Adobe grabs images and all rights .... on new Photoshop Express website
Posted on: Mon, 03/31/2008 - 14:51
Adobe grabs images and all rights .... on new Photoshop Express website
www.photoshop.com/express/index.html
8. Use of Your Content.
1. Adobe does not claim ownership of Your Content. However, with respect to Your Content that you submit or make available for inclusion on publicly accessible areas of the Services, you grant Adobe a worldwide, royalty-free, nonexclusive, perpetual, irrevocable, and fully sublicensable license to use, distribute, derive revenue or other remuneration from, reproduce, modify, adapt, publish, translate, publicly perform and publicly display such Content (in whole or in part) and to incorporate such Content into other Materials or works in any format or medium now known or later developed.


New terms and conditions for Photoshop Express are at http://www.photoshop.com/express/pxterms.html
Much better, discriminating between the minimal rights Adobe needs in order to provide the service, and rights necessary to facilitate sharing of your material with others:-
Well done Adobe!
©A admin
Also maybe worth mentioning:
It also seems that:
3. Sharing Your Photos:
....and recipients may in the future be able to share Your Content with others, add Your Content to their own accounts, and make photographic prints of Your Content.....
As apparently FaceBook and Flickr can be accessed/shared from the site, not sure it's detailed enough information if it includes any of these services?
.. be interested if they do revise their world domineering terms and conditions otherwise a lot of pro-sumers (what a horrible word) could get suckered right in ...
I saw that last week and was unsure whether to flag it up here because Adobe quickly said they'd revise these terms.

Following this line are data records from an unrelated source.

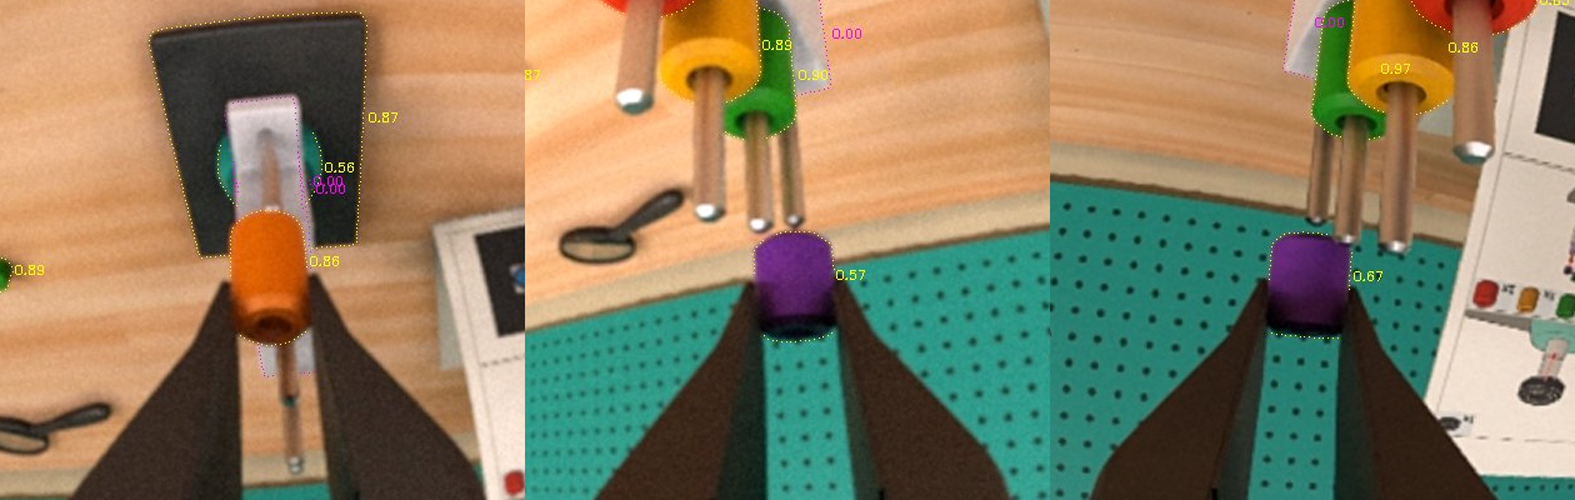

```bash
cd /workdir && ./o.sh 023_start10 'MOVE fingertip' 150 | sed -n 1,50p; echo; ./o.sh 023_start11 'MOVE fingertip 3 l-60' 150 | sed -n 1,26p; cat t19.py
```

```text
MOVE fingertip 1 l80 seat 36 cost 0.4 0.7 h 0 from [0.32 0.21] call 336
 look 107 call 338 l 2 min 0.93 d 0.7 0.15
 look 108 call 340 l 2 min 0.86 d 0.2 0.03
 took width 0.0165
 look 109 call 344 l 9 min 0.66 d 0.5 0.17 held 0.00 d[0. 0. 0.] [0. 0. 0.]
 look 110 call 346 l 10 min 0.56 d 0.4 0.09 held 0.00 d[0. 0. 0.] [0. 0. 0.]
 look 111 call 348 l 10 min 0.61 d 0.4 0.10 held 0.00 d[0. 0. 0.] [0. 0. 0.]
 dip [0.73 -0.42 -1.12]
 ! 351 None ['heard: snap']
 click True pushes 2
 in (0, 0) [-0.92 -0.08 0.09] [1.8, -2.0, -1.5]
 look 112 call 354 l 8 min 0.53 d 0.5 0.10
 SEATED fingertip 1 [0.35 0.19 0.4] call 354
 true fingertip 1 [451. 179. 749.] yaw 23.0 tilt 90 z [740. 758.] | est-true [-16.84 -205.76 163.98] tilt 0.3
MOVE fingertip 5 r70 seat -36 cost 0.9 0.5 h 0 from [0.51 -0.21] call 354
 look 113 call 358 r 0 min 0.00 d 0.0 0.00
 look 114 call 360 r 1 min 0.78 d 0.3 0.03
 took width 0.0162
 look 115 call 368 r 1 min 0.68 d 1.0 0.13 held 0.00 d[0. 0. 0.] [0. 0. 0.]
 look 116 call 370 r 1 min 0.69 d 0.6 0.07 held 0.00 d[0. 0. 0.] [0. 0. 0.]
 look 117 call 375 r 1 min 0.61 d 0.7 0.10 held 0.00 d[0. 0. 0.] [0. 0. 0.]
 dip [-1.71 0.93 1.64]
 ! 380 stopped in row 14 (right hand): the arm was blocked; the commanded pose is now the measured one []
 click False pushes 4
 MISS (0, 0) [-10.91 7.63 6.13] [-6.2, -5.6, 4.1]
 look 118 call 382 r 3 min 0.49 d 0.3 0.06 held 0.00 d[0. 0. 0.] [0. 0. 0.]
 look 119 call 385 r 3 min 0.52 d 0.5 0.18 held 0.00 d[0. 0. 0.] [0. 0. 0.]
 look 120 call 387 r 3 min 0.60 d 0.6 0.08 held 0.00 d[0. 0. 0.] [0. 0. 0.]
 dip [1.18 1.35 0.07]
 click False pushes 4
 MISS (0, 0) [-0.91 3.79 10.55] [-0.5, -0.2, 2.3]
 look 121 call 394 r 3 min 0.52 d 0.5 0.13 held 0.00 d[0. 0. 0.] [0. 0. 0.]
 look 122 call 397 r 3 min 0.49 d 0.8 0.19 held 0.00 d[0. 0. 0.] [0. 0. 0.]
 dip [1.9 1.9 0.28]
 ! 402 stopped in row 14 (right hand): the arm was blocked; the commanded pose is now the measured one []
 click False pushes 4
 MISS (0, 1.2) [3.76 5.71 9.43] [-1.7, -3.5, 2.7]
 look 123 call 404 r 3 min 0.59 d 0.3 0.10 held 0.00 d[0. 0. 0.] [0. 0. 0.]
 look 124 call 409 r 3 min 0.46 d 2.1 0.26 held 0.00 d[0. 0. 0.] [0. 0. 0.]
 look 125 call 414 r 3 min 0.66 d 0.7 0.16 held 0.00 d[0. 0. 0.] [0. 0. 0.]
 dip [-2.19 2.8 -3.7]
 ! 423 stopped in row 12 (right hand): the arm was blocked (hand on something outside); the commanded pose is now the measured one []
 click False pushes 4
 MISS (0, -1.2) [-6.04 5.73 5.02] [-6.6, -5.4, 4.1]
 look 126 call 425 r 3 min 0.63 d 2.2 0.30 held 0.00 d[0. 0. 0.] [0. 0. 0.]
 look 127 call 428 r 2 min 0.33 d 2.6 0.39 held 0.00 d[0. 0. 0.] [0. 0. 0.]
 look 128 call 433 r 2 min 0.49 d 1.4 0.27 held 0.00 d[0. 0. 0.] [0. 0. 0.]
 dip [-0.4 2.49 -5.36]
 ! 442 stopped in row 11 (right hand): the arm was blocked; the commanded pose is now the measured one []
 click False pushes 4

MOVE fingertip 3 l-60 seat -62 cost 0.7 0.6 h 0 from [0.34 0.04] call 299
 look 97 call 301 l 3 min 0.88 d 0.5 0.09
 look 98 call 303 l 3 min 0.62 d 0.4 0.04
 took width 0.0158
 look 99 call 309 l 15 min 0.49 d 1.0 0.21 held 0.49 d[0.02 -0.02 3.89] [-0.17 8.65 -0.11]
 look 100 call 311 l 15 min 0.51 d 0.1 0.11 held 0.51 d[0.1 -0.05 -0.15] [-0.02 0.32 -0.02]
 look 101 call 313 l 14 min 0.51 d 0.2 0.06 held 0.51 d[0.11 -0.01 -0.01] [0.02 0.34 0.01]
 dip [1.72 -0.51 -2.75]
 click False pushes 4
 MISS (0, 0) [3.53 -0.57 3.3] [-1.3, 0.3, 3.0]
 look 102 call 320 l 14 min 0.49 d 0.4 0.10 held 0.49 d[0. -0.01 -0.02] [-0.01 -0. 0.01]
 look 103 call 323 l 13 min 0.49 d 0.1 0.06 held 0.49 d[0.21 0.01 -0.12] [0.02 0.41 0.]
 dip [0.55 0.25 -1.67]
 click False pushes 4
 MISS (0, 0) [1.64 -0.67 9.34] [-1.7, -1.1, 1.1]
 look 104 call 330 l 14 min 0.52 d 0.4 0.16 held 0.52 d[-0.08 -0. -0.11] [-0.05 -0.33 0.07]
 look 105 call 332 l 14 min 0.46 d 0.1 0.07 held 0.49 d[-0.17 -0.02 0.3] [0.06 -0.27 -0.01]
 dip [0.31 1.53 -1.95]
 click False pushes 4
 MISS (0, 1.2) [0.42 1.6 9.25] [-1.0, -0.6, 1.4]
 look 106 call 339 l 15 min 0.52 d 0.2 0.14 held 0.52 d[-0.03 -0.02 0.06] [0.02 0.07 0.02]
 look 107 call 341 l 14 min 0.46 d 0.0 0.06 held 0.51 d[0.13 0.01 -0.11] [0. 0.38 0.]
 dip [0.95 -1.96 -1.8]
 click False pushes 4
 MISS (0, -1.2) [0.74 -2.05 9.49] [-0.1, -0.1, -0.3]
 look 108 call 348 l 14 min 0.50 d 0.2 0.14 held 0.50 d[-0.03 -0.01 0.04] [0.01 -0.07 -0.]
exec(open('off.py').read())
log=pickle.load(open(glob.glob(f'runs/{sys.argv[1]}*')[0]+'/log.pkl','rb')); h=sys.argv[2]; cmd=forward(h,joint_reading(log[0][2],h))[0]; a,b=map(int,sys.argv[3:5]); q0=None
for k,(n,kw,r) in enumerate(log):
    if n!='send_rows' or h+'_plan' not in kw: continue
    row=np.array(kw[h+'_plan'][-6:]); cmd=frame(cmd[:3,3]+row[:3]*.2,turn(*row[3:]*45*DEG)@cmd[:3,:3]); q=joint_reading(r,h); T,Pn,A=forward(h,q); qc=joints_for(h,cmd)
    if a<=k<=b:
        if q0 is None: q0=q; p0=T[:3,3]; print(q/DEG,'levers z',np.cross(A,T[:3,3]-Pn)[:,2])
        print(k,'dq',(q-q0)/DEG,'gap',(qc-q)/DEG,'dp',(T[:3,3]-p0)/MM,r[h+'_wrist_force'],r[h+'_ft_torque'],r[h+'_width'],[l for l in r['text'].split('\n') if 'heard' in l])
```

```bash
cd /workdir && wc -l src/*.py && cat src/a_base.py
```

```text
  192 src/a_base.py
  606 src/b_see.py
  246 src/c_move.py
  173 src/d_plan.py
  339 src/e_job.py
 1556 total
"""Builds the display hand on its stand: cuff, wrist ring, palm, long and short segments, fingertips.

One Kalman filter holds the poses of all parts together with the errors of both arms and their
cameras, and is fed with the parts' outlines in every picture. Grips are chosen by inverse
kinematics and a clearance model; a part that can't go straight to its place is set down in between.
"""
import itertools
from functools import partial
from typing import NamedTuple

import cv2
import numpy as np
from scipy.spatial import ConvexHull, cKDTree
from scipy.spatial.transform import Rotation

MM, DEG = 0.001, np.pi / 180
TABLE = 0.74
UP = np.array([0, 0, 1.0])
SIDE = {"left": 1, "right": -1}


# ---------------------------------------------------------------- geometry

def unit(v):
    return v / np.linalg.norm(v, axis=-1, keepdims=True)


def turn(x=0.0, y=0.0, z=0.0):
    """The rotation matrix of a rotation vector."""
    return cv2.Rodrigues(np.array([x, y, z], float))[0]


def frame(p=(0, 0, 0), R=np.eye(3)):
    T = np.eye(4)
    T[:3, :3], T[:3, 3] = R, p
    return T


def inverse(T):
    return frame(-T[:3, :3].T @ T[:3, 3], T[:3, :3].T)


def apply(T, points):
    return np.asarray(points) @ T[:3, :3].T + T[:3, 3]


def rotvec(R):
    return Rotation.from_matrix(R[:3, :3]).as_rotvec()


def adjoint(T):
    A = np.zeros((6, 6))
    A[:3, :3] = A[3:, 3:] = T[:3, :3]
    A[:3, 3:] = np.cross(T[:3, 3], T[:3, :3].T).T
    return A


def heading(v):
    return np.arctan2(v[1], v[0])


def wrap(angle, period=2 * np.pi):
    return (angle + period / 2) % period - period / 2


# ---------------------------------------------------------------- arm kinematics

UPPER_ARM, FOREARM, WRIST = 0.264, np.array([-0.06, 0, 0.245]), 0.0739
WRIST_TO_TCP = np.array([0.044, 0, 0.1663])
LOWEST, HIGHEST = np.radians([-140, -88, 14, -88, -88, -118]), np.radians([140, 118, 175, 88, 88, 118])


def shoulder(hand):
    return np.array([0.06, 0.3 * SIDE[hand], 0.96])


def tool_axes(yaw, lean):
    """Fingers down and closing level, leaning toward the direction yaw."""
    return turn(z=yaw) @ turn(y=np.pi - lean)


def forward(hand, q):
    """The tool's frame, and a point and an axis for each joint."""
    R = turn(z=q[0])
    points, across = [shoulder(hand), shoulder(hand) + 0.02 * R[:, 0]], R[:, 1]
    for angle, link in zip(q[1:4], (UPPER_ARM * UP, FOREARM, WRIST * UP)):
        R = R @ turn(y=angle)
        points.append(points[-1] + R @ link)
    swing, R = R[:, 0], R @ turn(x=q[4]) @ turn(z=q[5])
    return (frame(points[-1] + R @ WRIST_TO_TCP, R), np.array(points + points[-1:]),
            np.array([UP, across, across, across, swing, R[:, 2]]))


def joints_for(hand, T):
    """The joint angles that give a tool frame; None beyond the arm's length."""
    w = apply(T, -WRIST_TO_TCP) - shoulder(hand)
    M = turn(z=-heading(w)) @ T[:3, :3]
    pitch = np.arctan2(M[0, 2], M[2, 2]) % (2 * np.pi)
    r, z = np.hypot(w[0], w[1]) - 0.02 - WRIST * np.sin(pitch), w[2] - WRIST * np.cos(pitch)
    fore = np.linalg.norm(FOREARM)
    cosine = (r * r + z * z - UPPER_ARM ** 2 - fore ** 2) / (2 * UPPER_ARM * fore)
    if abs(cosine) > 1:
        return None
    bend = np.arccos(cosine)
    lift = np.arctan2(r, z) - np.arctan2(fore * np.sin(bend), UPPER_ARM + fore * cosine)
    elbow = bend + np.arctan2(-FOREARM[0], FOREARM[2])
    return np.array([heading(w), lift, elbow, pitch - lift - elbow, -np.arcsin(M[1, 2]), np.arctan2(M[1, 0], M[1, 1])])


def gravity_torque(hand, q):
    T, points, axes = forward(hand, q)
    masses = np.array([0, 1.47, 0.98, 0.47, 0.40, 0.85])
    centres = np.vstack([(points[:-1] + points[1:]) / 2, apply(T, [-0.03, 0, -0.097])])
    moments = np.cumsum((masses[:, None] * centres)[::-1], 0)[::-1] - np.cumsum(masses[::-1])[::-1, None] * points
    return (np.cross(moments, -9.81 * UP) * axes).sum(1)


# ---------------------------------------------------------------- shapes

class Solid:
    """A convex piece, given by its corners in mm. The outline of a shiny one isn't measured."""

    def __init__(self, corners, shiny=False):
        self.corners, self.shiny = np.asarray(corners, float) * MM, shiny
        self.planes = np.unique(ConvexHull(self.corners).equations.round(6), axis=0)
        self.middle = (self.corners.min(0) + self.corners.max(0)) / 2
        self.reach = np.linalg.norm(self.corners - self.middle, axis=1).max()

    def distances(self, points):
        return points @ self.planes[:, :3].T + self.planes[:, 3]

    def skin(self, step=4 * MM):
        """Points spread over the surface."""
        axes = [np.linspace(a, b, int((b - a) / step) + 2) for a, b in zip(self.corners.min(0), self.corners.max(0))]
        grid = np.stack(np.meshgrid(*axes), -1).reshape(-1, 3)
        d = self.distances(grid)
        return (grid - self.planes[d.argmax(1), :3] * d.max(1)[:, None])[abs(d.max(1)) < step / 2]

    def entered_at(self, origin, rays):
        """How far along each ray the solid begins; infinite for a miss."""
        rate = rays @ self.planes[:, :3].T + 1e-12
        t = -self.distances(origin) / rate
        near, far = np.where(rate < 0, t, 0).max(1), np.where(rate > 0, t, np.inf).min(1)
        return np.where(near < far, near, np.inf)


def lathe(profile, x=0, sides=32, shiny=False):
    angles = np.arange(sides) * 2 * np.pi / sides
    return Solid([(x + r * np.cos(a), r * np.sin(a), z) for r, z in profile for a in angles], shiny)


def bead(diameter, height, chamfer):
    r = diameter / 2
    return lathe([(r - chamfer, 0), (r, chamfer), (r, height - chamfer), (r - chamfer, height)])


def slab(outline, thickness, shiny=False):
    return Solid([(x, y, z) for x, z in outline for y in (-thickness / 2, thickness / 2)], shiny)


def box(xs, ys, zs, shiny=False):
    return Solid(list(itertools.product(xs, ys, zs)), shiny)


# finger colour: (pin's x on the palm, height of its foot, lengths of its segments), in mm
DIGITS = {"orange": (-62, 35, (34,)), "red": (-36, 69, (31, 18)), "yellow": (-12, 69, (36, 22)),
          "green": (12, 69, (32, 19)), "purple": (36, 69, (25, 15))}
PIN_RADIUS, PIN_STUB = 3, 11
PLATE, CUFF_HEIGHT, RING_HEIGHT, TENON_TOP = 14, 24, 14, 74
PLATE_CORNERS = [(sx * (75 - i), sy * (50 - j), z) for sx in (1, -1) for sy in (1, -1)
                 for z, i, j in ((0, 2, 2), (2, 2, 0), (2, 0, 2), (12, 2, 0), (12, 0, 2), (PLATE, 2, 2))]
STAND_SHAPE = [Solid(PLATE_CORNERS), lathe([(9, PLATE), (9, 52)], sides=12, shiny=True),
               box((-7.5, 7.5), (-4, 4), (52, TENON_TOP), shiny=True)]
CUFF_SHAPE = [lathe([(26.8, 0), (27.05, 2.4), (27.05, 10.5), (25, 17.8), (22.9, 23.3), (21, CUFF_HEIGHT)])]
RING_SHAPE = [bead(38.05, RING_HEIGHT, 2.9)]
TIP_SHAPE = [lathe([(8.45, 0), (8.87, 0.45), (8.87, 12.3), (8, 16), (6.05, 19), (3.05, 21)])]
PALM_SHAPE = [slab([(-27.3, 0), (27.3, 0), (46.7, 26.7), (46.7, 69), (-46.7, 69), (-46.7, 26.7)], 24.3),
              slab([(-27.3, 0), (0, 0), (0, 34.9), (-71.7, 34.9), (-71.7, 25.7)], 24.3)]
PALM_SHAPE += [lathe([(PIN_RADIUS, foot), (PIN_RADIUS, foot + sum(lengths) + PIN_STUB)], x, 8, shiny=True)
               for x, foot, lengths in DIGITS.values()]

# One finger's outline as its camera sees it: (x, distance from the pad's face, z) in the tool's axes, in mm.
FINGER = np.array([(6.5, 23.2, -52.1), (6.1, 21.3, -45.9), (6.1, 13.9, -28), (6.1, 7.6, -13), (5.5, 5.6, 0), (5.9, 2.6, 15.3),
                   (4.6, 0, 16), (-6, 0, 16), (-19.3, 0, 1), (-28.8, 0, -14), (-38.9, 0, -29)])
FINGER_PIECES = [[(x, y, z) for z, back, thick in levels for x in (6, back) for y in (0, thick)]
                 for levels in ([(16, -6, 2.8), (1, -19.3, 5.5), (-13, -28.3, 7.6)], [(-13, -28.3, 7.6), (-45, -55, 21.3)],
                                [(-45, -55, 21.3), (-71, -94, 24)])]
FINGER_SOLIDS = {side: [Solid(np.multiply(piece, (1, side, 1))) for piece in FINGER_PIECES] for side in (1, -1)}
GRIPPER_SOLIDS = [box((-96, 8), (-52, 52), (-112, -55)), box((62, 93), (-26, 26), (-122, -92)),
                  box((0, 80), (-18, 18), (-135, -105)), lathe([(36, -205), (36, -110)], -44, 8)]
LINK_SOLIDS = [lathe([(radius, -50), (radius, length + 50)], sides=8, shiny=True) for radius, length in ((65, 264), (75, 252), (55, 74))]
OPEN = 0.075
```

Photoshop Express offers a 'sharing' facility which allows any image you upload to become common property of visitors to adjust and incorporate (make derivative works from) and download - basically public domain. I thought that's what Adobe were possibly trying to accomodate in the T&C's, but the lawyers had gone for full world domination as usual.
Here it crashed Firefox impressively hard after a few minutes use.